However, improvements in tracking and measurement improve accuracy that may not qualify as wisdom. Intelligence is a resource for being right. Wisdom is a resource for doing right. Systems designed to be right respond with kindness only if the expense of providing a kindness can be justified with measurable returns. Kindness, wisdom, and ethical decisions cost time and money that yield impossible to measure long-term collective returns. That means moral actions will never be fully justified with corporate metrics. Instead these metrics disrupt and re-categorize the expense of moral decisions – and morals can be very expensive—as unjustifiable expenses rather than worthy investments. The bottom line is that the high cost of protecting humanity from adverse events like pandemics and climate change will never “add up” as profitable on any single spreadsheet. Our survival depends on re-integrating moral reasoning into economic decisions.

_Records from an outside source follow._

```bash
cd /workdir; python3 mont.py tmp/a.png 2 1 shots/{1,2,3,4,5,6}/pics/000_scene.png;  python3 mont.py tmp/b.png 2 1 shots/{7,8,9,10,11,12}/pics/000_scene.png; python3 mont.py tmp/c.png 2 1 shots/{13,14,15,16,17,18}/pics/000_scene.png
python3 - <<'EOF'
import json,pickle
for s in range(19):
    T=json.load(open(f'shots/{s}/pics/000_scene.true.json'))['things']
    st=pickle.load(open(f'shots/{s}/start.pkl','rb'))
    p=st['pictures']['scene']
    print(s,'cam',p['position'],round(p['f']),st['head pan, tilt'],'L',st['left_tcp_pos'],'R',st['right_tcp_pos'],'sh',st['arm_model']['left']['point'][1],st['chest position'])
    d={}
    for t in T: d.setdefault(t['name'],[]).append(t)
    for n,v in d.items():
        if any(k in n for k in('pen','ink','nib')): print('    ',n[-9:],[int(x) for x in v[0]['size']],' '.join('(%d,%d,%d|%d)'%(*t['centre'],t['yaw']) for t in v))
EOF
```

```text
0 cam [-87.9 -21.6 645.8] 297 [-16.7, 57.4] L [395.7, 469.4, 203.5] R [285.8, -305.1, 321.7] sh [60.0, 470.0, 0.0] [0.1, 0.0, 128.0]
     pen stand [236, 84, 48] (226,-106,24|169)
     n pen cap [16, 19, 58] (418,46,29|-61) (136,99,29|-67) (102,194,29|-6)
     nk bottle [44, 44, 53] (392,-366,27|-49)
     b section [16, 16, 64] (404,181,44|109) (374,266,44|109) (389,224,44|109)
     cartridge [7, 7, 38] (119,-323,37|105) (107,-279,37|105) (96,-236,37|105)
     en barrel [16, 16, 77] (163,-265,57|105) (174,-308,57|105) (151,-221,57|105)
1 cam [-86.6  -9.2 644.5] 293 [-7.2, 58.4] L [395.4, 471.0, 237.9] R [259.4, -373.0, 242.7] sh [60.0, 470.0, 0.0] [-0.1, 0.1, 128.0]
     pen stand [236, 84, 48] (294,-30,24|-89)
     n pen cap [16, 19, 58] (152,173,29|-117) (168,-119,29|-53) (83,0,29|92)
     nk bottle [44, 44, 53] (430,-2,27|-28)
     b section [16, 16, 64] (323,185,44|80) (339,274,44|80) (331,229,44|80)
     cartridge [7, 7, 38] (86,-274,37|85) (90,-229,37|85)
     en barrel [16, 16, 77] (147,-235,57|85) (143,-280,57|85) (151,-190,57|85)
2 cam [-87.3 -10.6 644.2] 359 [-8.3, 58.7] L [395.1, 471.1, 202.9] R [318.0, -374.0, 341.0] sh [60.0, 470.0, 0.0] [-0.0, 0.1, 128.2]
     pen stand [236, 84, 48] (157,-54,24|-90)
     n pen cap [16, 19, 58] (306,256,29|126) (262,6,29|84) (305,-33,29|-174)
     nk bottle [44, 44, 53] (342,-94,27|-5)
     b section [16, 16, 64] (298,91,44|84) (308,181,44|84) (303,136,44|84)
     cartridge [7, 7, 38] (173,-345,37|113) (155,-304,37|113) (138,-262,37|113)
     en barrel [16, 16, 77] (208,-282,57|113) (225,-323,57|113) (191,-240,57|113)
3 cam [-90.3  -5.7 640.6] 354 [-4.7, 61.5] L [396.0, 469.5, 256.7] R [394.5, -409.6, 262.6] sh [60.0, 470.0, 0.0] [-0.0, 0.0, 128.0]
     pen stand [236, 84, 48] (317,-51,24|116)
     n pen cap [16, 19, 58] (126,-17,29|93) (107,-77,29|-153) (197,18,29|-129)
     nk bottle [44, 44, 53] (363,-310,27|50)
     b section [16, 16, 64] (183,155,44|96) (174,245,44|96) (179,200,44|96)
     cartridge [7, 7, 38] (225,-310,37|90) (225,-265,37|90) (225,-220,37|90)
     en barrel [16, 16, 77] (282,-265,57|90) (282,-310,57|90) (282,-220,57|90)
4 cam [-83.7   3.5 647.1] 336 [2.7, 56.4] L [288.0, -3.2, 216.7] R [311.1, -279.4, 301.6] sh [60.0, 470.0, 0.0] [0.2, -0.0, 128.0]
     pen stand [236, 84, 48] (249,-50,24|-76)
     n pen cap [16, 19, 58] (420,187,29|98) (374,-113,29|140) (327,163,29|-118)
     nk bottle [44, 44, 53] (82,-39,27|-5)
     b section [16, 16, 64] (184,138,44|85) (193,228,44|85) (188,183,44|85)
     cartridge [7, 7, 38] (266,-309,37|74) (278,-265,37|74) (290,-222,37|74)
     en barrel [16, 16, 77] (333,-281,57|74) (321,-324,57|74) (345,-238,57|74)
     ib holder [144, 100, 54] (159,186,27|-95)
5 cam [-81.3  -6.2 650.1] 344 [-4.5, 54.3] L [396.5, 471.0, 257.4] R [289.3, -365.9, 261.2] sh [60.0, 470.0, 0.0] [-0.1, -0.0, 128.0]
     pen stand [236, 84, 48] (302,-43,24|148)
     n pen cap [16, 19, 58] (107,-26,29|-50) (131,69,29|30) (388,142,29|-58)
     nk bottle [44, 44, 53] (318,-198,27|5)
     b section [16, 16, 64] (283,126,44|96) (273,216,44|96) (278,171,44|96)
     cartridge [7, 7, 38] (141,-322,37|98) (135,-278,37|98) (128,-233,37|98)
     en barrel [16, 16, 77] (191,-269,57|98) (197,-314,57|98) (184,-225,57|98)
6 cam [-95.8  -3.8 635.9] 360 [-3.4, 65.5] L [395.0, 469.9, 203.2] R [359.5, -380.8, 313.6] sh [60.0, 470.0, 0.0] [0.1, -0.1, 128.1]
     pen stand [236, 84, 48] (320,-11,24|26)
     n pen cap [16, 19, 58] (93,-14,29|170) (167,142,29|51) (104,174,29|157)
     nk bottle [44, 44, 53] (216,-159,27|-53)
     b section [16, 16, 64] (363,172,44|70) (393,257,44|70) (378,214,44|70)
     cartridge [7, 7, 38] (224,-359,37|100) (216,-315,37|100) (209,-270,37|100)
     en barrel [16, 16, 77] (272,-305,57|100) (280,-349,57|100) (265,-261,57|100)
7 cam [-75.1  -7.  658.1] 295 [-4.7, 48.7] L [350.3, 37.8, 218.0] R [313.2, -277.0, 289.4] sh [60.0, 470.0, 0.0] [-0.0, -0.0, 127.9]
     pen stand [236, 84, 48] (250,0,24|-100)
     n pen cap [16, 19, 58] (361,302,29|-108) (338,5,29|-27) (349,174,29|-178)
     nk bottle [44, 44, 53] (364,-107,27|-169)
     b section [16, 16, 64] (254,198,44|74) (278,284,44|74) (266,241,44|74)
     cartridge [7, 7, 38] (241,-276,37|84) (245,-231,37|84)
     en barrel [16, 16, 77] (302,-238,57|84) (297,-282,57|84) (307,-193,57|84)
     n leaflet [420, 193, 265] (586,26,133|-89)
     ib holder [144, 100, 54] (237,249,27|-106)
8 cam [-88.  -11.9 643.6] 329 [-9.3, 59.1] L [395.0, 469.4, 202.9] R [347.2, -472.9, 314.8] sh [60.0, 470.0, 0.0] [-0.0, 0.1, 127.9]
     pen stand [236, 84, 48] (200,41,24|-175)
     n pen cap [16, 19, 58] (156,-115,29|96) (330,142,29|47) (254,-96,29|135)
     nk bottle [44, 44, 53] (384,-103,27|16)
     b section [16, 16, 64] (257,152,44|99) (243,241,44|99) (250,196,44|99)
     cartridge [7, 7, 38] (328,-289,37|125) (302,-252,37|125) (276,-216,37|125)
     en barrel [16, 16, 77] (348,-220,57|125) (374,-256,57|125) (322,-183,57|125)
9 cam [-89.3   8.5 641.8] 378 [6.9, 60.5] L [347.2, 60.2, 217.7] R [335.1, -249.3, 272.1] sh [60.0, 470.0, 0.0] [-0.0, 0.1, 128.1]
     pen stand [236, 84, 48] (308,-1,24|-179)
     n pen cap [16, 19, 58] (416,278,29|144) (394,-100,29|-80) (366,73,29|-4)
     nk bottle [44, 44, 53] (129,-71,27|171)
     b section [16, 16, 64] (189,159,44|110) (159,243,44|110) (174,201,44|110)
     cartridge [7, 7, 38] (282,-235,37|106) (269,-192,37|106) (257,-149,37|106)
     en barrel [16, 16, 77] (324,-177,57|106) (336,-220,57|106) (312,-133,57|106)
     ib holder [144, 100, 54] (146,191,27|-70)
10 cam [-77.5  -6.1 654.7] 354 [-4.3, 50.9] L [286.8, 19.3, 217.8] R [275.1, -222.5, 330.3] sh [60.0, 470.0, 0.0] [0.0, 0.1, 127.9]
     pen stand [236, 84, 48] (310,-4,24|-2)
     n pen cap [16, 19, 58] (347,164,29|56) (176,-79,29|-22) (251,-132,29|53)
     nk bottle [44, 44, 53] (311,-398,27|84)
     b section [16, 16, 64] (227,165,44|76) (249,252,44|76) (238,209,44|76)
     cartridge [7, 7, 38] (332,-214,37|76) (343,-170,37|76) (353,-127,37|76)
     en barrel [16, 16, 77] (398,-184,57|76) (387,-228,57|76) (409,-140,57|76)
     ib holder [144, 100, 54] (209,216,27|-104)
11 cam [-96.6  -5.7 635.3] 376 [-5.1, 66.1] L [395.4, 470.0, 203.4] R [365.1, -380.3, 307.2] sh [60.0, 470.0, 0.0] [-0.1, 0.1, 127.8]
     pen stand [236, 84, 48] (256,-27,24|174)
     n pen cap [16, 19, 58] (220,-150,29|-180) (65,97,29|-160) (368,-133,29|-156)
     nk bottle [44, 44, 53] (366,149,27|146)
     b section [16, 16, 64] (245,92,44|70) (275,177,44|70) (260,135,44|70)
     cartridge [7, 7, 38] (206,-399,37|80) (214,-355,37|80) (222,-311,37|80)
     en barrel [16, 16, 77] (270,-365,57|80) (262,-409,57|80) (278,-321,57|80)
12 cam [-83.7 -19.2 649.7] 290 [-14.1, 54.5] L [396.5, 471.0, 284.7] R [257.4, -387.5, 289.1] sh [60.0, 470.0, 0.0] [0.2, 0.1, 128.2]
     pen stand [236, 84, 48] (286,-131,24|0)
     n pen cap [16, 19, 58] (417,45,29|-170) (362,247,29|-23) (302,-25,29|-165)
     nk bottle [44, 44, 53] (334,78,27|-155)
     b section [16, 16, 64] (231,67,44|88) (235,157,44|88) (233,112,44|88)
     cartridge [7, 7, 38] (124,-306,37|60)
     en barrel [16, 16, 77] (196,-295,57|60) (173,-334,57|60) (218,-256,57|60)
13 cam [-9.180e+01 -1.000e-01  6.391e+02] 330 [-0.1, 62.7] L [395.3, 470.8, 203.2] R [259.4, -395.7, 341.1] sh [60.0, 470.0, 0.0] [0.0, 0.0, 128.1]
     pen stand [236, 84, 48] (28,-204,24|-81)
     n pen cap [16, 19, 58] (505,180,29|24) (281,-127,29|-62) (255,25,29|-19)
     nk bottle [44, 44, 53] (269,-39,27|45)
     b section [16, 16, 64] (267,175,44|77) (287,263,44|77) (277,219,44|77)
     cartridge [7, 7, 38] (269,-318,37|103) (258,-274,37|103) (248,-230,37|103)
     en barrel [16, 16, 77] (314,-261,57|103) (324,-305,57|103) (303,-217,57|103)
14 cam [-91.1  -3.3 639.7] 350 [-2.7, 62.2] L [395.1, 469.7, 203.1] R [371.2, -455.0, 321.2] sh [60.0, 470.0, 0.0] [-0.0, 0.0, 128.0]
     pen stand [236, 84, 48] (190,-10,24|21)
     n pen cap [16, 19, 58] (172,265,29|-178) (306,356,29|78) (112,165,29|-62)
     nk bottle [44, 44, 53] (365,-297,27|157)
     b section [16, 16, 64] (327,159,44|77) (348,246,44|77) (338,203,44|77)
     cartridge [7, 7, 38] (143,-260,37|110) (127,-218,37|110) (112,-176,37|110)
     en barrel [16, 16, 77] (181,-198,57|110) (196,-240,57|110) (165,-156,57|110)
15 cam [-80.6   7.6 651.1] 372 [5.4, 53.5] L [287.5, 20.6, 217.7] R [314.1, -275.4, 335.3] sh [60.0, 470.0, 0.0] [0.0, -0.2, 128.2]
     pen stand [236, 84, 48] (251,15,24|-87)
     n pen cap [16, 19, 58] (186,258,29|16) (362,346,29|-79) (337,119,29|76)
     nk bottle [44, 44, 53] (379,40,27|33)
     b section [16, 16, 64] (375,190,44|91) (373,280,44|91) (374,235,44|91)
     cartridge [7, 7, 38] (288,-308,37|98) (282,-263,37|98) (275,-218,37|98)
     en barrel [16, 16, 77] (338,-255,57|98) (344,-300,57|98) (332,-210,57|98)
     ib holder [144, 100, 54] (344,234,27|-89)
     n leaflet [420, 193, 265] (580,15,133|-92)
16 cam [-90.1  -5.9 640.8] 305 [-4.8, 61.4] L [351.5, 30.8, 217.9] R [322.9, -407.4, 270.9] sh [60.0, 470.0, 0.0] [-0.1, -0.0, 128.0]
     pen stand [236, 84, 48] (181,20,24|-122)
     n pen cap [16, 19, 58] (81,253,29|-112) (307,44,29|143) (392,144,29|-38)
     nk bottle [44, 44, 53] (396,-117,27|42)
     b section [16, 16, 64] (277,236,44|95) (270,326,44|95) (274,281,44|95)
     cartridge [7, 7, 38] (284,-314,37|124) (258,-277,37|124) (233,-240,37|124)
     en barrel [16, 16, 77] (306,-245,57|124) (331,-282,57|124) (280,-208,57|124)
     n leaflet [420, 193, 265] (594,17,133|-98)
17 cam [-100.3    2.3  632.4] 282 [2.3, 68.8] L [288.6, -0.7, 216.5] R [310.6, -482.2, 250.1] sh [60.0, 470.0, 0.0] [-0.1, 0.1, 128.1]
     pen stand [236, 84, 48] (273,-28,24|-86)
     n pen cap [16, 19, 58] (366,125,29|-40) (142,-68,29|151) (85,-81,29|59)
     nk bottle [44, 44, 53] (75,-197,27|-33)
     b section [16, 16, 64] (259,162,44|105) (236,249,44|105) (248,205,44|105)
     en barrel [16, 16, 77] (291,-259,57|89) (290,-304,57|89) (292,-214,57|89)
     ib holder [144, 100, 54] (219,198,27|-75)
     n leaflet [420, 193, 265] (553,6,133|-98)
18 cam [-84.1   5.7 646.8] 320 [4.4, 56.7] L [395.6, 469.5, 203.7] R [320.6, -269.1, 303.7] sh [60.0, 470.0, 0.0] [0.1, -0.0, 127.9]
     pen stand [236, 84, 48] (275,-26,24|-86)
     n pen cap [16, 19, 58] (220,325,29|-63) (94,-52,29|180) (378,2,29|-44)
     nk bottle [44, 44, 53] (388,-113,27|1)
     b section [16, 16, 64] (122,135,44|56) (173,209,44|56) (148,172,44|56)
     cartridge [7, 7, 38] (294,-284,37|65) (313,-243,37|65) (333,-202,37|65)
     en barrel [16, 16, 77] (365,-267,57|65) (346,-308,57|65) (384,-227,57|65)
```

I recommend storytellers keep two sets of books, one for easy-to-measure criteria and one to represent meaningful goals that cannot be measured. That way, we can pursue short-term metrics without forgetting that stories also produce long-range outcomes that are impossible to measure in meaningful terms. When we subject ourselves to systems that only fund measurable goals, transcendent moral goals like justice, equality, and human rights are left unfunded and people begin to feel isolated and unengaged.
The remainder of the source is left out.